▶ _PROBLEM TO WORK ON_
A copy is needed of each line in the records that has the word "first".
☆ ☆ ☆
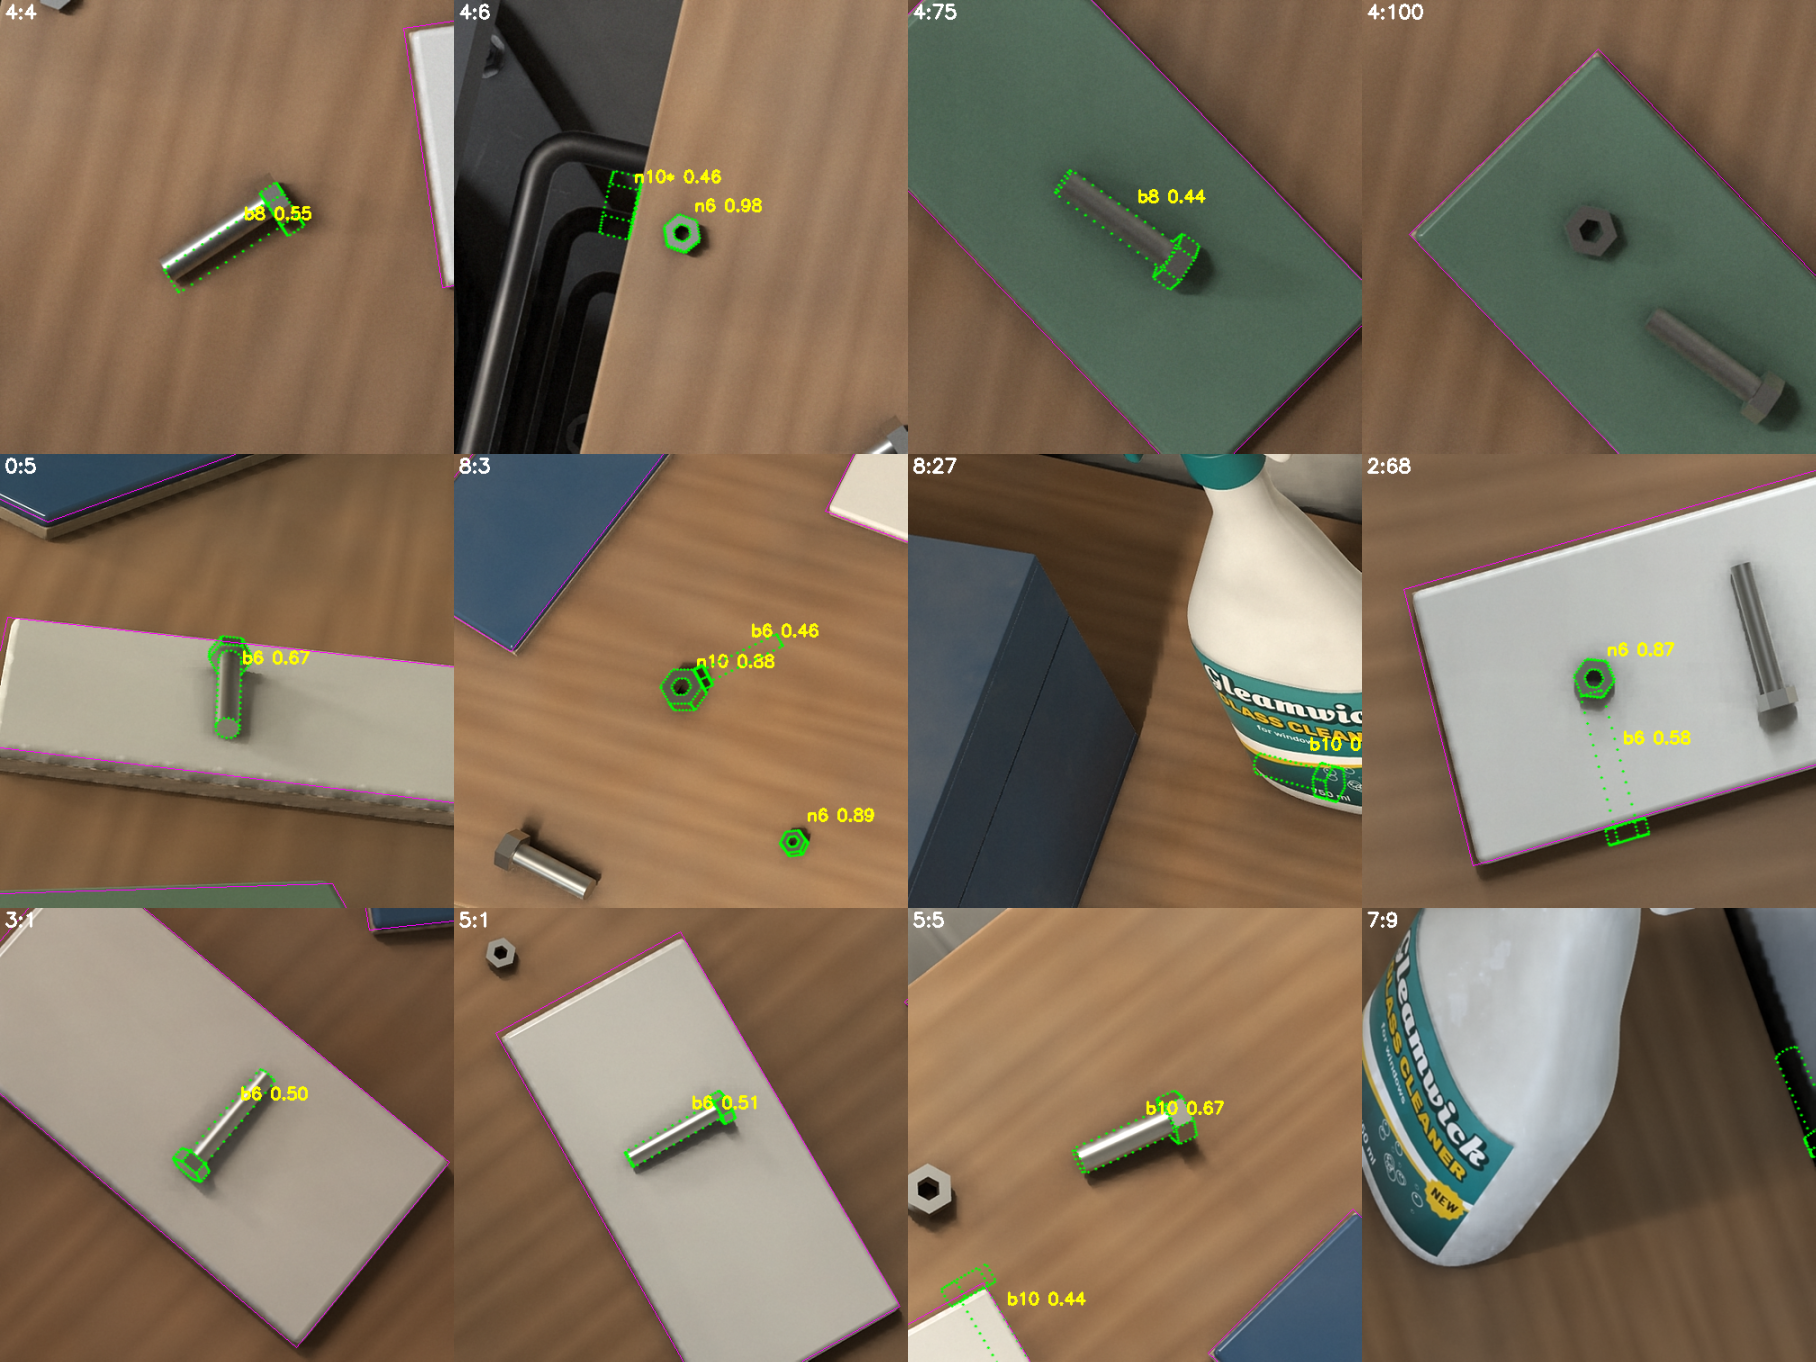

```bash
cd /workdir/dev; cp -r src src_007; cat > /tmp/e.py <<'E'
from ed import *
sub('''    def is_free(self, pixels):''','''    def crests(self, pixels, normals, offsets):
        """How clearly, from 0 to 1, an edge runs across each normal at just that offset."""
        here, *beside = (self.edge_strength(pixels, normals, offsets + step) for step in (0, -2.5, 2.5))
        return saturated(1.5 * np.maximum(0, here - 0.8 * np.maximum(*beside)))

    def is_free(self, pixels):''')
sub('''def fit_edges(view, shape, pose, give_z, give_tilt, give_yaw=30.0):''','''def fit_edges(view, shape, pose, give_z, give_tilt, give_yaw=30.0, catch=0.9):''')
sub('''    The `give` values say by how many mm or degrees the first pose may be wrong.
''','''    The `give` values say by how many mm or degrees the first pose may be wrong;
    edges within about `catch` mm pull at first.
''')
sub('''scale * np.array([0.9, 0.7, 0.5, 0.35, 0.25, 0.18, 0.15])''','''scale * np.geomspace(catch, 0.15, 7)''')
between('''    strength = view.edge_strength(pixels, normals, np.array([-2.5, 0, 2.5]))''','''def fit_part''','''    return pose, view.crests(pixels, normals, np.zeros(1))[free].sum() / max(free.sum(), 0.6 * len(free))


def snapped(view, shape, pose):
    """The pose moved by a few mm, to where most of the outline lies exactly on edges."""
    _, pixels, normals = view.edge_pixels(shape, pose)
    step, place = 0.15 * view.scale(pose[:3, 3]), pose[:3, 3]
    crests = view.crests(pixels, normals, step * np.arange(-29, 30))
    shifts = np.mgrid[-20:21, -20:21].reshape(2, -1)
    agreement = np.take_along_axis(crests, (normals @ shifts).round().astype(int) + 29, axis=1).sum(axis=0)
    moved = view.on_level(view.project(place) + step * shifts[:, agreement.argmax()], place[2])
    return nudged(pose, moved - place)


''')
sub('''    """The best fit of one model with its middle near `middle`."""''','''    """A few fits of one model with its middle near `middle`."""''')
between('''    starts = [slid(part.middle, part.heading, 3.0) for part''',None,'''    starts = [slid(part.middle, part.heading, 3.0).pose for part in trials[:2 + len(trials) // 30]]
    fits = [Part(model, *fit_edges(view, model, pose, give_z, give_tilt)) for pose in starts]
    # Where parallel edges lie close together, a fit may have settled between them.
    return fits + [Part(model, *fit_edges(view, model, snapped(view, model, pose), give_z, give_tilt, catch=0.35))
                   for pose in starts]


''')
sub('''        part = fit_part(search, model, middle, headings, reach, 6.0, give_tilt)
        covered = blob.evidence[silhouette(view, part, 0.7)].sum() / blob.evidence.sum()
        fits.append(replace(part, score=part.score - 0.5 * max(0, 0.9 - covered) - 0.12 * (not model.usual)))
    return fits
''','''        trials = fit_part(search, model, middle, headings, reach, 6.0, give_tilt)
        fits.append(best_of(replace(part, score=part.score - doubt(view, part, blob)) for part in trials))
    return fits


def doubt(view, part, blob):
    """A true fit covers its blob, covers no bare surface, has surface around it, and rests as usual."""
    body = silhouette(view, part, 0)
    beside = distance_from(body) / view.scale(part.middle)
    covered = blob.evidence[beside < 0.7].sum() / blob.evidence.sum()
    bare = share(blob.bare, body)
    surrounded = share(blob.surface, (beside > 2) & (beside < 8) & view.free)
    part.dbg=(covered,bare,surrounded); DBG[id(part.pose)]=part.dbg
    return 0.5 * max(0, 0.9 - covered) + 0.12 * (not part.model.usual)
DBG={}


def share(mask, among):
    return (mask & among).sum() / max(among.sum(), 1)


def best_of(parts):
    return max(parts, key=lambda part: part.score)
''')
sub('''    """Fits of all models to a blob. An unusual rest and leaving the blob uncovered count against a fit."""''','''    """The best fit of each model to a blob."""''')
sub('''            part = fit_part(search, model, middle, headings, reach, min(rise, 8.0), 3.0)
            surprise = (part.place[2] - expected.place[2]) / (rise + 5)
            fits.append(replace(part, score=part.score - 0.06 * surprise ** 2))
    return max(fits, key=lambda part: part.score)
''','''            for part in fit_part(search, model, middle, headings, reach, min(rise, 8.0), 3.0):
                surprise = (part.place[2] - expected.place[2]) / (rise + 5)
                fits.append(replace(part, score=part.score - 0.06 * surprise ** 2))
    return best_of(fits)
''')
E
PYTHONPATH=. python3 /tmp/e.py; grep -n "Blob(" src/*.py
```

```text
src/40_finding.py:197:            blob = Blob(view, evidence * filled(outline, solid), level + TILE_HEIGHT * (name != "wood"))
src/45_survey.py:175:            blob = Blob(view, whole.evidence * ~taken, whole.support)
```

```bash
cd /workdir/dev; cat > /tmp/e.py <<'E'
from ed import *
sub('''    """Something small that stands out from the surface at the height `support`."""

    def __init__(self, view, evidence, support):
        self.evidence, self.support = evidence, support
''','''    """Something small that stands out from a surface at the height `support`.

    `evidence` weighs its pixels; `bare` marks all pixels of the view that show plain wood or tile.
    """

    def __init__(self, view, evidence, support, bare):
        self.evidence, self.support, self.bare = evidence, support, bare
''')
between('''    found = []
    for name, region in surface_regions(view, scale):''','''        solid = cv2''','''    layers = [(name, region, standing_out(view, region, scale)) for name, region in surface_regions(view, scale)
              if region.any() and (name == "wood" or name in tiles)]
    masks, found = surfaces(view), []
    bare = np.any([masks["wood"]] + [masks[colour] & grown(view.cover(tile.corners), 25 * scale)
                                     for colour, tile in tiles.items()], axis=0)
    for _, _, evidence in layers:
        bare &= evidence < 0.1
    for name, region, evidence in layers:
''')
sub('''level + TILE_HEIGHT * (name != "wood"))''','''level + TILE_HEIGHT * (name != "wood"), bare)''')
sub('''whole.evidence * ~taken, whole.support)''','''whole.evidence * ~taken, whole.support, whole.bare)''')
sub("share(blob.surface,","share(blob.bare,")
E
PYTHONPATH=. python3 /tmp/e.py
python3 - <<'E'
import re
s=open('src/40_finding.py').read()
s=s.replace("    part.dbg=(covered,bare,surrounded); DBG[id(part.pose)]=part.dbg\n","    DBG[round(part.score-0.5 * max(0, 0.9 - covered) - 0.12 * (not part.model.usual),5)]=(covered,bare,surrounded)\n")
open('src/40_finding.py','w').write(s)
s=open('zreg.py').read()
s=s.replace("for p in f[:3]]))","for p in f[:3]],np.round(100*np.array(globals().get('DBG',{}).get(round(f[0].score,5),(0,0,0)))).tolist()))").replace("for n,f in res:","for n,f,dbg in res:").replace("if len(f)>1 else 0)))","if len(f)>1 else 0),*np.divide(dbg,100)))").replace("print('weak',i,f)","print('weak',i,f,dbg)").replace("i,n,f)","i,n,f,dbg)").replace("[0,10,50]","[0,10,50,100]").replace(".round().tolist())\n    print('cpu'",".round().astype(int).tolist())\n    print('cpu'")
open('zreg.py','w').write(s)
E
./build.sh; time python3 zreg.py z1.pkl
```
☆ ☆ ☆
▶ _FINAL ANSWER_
sub('''    The `give` values say by how many mm or degrees the first pose may be wrong.
''','''    The `give` values say by how many mm or degrees the first pose may be wrong;
    edges within about `catch` mm pull at first.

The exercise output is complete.